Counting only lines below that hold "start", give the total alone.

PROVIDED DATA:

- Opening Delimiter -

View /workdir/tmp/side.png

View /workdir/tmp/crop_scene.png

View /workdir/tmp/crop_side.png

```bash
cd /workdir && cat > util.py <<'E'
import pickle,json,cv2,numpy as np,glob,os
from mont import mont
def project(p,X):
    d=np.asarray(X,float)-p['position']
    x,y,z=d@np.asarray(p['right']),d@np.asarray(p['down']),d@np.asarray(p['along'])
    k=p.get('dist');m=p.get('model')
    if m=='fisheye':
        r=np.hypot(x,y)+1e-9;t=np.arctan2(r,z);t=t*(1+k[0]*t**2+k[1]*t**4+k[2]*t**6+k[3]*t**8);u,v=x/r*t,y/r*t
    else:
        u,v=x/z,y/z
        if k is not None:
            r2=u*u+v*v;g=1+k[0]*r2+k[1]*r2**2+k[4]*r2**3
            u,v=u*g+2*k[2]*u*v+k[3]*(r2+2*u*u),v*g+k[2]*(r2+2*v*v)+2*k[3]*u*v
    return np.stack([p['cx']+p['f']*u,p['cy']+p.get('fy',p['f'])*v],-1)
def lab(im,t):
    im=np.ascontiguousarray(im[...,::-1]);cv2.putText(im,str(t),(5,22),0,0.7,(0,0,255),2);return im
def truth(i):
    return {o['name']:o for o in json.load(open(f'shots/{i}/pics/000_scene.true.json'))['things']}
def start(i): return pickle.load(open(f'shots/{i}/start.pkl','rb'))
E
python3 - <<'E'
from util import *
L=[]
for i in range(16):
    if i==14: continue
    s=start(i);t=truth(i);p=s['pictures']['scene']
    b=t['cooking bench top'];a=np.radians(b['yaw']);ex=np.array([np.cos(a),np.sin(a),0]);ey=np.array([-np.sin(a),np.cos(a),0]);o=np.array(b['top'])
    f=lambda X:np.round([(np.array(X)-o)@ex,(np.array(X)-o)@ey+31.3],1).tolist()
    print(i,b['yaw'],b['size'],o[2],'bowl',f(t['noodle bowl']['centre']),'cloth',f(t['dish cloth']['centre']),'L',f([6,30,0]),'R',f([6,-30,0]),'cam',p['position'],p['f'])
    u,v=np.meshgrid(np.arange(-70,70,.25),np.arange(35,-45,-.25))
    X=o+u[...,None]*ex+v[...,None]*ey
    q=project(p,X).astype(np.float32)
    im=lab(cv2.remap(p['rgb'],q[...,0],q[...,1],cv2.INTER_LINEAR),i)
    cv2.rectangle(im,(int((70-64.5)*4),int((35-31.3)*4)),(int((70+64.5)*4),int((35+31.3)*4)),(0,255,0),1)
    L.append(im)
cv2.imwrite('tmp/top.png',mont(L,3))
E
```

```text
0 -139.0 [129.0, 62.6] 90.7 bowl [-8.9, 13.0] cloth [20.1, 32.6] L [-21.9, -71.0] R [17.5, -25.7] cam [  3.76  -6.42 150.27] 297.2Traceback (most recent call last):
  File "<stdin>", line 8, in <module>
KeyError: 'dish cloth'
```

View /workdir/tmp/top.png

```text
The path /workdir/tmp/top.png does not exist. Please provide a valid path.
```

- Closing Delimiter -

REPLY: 2